The Hon. S.C. MULLIGHAN: I understand South Australia's Electric Vehicle Action Plan was approved by cabinet in August 2020 and publicly released in December 2020. From a capital cost perspective, the government gets very little to zero discount over retail price on electric vehicles, whereas a vehicle manufacturer may offer over a 10 per cent discount on non-electric vehicles.
I am advised that from a retail perspective, a Hyundai Kona Elite electric model is $54,500 and $60,500 in its extended range option, compared to the entry level petrol model Kona at $26,900. The differential increases when the government discount is taken into account. Many battery electric vehicles are cost prohibitive, so they are above a price threshold that the fleet would normally pay for other fleet vehicles, but of course as technology improves and volume efficiencies are achieved it is expected price parity will occur sometime in the future.
We have maintained the stunning run rate achieved under the previous government of 1.3 per cent penetration of the fleet with these electric vehicles. That may increase as electric vehicles come into lower priced thresholds of the market and become operationally more deployable for even broader areas of government. I think making up the other 98.7 per cent of the performance we would need to get to 100 per cent in seven years would exceed even my extraordinary ambitions in this area.
Mr COWDREY: So you have made no change to the extraordinary net run rate, as you have put it, since declaring a climate emergency?
The Hon. S.C. MULLIGHAN: Yes, that is correct. It was an ambitious goal by the previous government and it was a target of the previous government. I am confident that increasing the proportion of the 6,800 vehicles we have in the South Australian fleet will entirely mitigate the global climate emergency.

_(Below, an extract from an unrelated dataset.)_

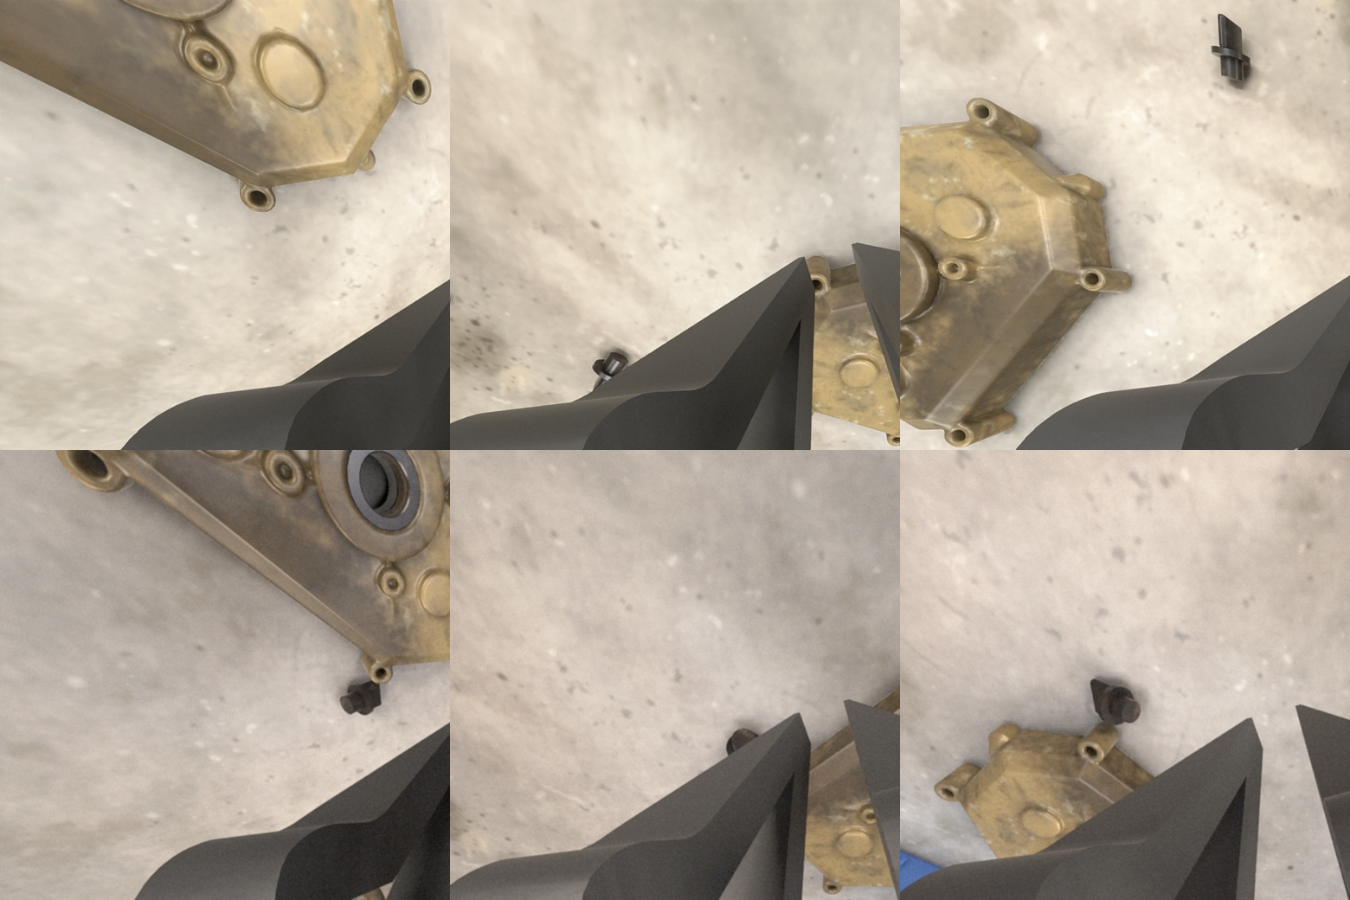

Hence, while I share the member for Colton's ambition to increase the penetration of a fleet of battery electric vehicles, I just cannot in all good conscience say that we are going to put a halt to climate change and get to 100 per cent battery electric vehicle penetration of the fleet by 2030.
The CHAIR: On that note—
Mr COWDREY: What changes have Treasury made since declaring a climate emergency to achieve those targets?
The CHAIR: On that note—
The Hon. S.C. MULLIGHAN: I am happy to go on all day about this.
The CHAIR: Okay, last question then.
The Hon. S.C. MULLIGHAN: There have been a number of changes in the fleet. New models have come onto the market. We have added new vehicles onto the market, including lower cost vehicles. We have also tried to transition the gaudy faux Bentley-looking sedans out of the parliamentary and ministerial fleet for something a little bit more in keeping with the government's expectations of the fleet, and we will continue to make further changes to the fleet in the future.
The CHAIR: The allotted time having expired, I declare the examination of the portfolios of CTP Regulator, SA Government Insurance and Fleet, Strategic Procurement, Industry Advocate and Shared Services completed. The examination of proposed payments for the Department of Treasury and Finance are now complete. The examination of proposed payments for the Administered Items for the Department of Treasury and Finance is adjourned until 4.15.
I would like to thank the Treasurer and the member for Colton for the civil manner in which they conducted themselves. I especially want to thank the public servants, all those involved in what is obviously a very daunting task of putting a budget together and then having to prepare for estimates, so a big thank you.
Sitting suspended from 13:15 to 14:15.